Airline Competition in Denver
I read these articles about Southwest Airlines expanding in Denver -
and I realized how much has changed in 12 years. This is why people in Denver travel are able to travel more, and their friends have more opportunities to visit them here.
If you stepped into your time machine and dialed up 1995, the year Denver International Airport opened, you would find very few flight operations except for United Airlines. Using most of the “B” gates they saw moderate origin and destination traffic, and heavy connecting traffic to cities large and small around the west. Back then DEN, (or DIA as the locals call it,) was the definition of a fortress hub. United Airlines owned it, and with exception to other airlines’ hub service, (i.e. Delta to SLC and Atlanta, Continental to Houston,) there were very few other destinations not served by United. The airport itself had a feeling of emptiness, with many seldom used gates among it’s sleek, modern yet cavernous empty spaces.
Back in 1996 I was in the process of moving to Los Angeles, and I flew out there about three times before making the move. However I like many others elected to drive down to Colorado Springs, located 70 miles from downtown Denver on the south side of the city. It’s not exactly convenient with a small mountain pass, a sluggish drive through a congested urban area, then four miles on arterials. But at that time Western Pacific Airlines, (remember the “Simpson’s” plane,) was in high gear and offering bargain prices. It was a well needed alternative to Denver’s sky high prices. Western Pacific gave Colorado Springs a tremendous spike in traffic; however they ceased operations in 1998, just after announcing plans to merge with Frontier Airlines.
Meanwhile back at the gigantic Denver airport competition was still lacking. Little development was in or around the massive swath of land, making DIA seem ever further away. (In Kansas as many still say.) Frontier Airlines, which started in 1994, was still adding routes and becoming a player in the Denver market. They managed to keep United competitive on the routes they flew – which was mostly two to three flights daily to select major cities. Over the years Frontier converted their fleet of old 737s to Airbus aircraft. Their customer service reputation remains high overall, and similar to jetBlue they offer live TV on board. Frontier also developed a large Mexico presence, (much welcome during our winter months,) and now even flies to Costa Rica. They haven’t had much success with point to point service outside of Denver, so the bulk of their flights still connect in Denver. However for us living here we’ve supported them and consider them a big player in our market, just like United.

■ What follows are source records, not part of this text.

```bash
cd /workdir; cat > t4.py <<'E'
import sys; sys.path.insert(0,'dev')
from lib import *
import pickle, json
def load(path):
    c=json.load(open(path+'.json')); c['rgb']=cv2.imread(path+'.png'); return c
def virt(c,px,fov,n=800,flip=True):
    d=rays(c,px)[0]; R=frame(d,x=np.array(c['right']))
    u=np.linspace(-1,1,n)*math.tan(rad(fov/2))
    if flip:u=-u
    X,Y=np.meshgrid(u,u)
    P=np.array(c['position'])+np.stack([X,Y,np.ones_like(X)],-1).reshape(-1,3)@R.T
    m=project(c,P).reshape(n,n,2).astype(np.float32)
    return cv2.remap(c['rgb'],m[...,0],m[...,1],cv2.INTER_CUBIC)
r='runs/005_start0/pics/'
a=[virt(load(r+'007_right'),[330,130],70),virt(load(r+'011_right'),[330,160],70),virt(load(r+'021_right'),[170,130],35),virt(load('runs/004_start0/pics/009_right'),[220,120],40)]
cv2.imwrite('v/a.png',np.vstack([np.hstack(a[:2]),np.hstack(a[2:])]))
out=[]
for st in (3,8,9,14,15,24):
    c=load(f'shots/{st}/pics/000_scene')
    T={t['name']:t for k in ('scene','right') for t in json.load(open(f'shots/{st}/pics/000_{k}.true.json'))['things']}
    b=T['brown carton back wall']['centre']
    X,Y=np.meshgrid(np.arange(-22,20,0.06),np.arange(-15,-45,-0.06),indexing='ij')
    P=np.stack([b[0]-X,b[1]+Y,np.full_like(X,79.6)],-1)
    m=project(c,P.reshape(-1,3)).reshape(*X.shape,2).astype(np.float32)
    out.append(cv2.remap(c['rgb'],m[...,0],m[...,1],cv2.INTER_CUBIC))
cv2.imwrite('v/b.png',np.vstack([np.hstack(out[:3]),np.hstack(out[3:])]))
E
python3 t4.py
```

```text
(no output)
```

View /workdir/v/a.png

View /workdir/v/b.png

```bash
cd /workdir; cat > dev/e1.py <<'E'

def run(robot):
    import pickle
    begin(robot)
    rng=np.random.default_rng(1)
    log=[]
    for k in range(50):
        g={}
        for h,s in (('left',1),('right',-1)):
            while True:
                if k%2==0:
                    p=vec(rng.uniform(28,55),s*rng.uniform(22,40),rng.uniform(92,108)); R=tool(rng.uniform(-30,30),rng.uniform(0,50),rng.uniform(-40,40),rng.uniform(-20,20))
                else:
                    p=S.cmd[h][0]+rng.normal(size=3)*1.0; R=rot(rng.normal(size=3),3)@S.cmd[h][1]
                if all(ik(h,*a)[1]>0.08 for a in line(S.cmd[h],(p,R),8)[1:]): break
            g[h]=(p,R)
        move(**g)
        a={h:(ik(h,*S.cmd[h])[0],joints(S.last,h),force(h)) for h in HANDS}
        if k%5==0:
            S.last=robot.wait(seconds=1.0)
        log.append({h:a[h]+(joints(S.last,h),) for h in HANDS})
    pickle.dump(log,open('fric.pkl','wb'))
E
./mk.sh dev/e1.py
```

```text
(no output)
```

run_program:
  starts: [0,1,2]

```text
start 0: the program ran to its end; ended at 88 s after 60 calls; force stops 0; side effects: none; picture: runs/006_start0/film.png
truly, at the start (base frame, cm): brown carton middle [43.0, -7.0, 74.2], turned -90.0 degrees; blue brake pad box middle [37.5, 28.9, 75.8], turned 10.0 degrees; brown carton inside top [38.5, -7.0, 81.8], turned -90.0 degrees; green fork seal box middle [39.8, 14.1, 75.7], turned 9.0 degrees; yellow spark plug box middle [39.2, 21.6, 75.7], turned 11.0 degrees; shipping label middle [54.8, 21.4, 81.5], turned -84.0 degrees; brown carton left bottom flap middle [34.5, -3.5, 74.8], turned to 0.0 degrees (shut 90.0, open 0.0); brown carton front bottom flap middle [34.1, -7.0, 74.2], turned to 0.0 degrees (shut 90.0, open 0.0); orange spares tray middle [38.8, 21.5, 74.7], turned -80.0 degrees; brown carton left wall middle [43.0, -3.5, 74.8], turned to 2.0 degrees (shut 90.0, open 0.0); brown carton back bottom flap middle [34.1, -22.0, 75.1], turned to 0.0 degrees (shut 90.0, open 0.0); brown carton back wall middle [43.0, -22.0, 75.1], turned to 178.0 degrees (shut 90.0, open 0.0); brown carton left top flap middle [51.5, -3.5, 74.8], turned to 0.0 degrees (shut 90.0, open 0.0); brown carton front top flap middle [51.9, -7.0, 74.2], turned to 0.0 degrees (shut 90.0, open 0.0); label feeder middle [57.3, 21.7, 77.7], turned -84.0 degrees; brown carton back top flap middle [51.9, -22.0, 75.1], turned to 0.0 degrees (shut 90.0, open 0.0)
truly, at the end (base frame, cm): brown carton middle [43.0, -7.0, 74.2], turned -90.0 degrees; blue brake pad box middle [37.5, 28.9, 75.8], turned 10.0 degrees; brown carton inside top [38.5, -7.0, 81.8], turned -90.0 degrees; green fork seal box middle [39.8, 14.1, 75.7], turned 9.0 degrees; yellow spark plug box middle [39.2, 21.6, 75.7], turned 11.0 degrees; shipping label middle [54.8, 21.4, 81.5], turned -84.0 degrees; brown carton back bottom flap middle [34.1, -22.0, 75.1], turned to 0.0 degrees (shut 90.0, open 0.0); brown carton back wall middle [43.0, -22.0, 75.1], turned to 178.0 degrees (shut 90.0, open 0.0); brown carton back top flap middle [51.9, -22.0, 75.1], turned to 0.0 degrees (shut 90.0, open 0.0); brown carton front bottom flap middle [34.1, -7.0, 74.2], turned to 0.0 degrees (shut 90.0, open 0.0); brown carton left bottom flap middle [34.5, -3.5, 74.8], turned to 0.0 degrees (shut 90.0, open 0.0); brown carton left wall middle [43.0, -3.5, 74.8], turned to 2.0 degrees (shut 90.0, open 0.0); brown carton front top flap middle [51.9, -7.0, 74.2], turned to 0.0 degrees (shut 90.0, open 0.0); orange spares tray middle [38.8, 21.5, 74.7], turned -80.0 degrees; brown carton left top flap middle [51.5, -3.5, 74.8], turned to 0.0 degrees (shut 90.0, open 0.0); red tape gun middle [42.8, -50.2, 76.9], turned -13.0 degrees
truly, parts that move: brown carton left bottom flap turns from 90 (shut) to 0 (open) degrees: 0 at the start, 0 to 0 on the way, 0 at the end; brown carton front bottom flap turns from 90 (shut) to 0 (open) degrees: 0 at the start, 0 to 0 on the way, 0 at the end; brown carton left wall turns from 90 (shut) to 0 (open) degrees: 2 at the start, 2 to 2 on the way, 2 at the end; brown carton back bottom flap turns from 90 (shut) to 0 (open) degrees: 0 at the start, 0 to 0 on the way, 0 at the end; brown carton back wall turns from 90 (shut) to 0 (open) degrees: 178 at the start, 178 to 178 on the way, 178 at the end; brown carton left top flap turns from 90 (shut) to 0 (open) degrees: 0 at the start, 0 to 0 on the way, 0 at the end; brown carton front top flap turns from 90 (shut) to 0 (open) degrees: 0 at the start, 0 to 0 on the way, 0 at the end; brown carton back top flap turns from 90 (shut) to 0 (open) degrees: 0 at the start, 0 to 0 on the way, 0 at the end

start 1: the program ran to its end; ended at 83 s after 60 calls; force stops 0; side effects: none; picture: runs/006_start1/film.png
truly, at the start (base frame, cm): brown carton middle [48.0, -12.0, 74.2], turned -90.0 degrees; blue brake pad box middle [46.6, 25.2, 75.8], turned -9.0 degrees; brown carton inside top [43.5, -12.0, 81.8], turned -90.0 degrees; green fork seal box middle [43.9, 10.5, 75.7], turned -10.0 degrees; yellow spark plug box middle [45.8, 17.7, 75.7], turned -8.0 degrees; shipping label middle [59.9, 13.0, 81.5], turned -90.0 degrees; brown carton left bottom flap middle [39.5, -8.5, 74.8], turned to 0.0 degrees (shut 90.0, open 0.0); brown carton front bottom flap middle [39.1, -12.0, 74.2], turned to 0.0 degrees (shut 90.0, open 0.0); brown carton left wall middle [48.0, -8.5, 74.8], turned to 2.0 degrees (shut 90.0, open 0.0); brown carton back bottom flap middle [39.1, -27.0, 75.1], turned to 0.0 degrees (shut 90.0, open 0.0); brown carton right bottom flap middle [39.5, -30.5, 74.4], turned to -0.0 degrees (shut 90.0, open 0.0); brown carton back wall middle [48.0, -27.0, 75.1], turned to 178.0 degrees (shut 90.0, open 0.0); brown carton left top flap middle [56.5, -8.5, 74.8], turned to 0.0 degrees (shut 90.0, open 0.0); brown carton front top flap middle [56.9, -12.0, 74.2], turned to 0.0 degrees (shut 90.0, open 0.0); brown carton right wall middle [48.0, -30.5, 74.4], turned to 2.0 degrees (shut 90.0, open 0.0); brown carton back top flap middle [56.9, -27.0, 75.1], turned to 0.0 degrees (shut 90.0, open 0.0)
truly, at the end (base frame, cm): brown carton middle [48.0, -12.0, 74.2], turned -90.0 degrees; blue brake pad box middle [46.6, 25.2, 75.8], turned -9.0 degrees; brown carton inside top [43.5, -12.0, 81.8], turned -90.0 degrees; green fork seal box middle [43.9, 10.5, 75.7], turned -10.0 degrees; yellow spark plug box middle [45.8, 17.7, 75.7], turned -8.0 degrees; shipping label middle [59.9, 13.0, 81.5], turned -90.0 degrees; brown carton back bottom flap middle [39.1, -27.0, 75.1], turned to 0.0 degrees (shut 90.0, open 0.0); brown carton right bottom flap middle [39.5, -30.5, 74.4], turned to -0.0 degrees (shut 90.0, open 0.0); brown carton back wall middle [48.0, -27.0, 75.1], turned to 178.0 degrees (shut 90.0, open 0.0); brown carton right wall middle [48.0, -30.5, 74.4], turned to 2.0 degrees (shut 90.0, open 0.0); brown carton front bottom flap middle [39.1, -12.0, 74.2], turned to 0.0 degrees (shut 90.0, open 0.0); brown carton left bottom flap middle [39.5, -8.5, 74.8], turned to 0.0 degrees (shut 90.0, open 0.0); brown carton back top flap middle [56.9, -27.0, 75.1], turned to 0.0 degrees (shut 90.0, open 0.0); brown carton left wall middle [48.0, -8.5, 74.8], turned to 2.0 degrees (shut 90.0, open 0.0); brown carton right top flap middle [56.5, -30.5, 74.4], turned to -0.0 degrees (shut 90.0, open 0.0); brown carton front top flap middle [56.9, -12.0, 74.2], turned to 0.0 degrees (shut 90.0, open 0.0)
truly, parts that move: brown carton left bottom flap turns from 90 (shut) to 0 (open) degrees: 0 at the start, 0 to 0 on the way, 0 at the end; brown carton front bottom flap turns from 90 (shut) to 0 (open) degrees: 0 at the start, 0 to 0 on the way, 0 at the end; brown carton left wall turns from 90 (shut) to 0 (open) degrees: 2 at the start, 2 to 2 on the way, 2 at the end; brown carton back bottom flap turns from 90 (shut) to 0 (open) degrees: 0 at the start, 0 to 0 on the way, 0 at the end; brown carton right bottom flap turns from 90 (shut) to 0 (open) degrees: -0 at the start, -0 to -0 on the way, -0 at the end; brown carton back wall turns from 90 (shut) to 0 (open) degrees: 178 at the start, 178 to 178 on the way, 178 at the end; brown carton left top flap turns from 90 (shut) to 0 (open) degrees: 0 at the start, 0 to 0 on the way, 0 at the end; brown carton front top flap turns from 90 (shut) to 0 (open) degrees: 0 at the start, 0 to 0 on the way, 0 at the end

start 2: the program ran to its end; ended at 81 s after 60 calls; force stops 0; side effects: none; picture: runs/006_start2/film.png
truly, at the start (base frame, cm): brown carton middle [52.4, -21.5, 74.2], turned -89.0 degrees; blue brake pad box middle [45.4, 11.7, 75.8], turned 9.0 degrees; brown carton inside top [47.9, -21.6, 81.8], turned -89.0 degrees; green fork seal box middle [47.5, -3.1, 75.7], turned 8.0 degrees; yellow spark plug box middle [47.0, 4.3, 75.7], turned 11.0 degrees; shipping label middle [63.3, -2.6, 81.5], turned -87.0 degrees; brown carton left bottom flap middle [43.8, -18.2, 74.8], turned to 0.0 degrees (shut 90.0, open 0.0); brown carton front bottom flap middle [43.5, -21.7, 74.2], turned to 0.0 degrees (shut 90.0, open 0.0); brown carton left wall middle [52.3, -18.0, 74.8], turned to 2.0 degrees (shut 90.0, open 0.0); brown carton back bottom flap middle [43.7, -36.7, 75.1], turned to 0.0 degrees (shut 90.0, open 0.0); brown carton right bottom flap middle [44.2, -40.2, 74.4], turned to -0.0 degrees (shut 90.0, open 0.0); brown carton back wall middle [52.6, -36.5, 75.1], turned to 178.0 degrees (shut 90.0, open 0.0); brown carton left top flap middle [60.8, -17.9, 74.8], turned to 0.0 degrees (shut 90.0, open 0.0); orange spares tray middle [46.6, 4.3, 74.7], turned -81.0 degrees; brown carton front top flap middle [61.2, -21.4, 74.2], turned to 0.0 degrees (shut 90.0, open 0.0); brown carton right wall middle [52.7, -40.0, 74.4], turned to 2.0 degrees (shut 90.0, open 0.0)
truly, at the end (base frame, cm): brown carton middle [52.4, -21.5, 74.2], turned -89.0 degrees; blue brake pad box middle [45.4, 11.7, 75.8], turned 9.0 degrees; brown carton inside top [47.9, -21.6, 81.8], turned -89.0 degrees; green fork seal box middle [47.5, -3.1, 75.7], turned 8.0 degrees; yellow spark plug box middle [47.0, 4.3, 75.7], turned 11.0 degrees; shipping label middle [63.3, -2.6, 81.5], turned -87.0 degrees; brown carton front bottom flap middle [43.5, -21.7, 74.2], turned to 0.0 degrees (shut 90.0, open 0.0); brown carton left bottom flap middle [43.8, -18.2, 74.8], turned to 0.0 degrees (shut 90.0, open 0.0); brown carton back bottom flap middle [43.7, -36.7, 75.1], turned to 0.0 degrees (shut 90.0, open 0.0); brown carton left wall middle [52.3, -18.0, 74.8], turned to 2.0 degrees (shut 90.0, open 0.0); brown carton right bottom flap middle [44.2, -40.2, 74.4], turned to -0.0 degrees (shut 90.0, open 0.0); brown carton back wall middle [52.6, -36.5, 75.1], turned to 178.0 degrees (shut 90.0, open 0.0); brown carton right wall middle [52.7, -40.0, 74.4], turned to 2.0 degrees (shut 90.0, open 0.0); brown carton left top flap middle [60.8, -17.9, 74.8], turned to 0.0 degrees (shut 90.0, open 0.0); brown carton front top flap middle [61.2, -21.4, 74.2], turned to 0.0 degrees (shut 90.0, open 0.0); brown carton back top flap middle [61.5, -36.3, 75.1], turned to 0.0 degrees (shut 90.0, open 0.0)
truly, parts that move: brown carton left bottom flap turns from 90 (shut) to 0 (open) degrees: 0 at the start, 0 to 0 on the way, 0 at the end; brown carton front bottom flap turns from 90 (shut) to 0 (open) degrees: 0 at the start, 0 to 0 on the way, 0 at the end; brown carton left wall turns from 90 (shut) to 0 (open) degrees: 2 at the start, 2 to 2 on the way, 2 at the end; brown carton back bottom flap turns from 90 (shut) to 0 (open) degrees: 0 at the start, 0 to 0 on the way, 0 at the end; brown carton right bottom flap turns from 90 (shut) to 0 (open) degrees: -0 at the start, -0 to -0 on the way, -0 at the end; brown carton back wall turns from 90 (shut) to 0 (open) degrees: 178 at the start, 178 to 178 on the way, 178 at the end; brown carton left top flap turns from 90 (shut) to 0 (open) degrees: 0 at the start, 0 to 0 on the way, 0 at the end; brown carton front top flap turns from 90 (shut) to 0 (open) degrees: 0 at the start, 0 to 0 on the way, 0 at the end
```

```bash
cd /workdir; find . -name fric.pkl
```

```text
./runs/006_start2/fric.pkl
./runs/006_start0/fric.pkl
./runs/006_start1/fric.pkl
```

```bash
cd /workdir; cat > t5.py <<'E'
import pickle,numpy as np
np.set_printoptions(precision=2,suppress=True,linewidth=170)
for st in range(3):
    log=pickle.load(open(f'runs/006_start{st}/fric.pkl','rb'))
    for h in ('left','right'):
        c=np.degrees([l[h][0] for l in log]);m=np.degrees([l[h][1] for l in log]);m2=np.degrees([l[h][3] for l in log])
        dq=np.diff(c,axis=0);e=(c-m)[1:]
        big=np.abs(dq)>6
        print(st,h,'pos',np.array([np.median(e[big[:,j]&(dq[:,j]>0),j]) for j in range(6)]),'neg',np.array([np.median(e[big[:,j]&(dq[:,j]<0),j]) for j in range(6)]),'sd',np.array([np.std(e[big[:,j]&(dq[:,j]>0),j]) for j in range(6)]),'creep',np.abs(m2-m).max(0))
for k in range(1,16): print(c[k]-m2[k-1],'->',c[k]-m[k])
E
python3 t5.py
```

Fast forward to the last few years. Southwest finally starts service to Denver in January of 2006. Few predicted they would consider Denver due to the high prices associated with a base there. Colorado Springs would have seemed a more logical choice, or even the northern Colorado Fort Collins/Loveland airport and it’s tiny terminal. (Which only Allegiant airlines charters serve.)
According to this archived press release Southwest’s initial cities were Chicago, Las Vegas, and Baltimore. Over the past two years the number of cities has grown and grown, enough to where airfare shoppers regularly add Southwest into their searches.
That low cost carrier traffic helped bring prices down overall, and things have grown rapidly at Denver by the regulars and more: jetBlue’s flights serve New York, Lufthansa serves cities in Germany non-stop, and United just announcing non-stop London service, adding a choice to British Airway’s already existing non-stop.
The underground trams serving all gates have been upgraded and synced for more frequent service. United is expanding it’s “B” gates to accommodate more, (and probably more,) commuter flights. When completed the Fastrack’s “East Corridor” will terminate at south end of the Jeppesen terminal, providing rail service between the airport and downtown.
I now find DIA constantly crowded, and need to use my not so secret alternative security checkpoint more and more. While annoying, it’s a sign of success – which is a good thing.
People will still have the regular complaints about Denver’s airport: it’s far from the city, long security lines, and it’s susceptible to blizzards – but we can’t complain about lack of competition and airfare prices. So thank you Southwest Airlines. Oh and please don’t put Frontier out of business. We like all of you – yes even United at times.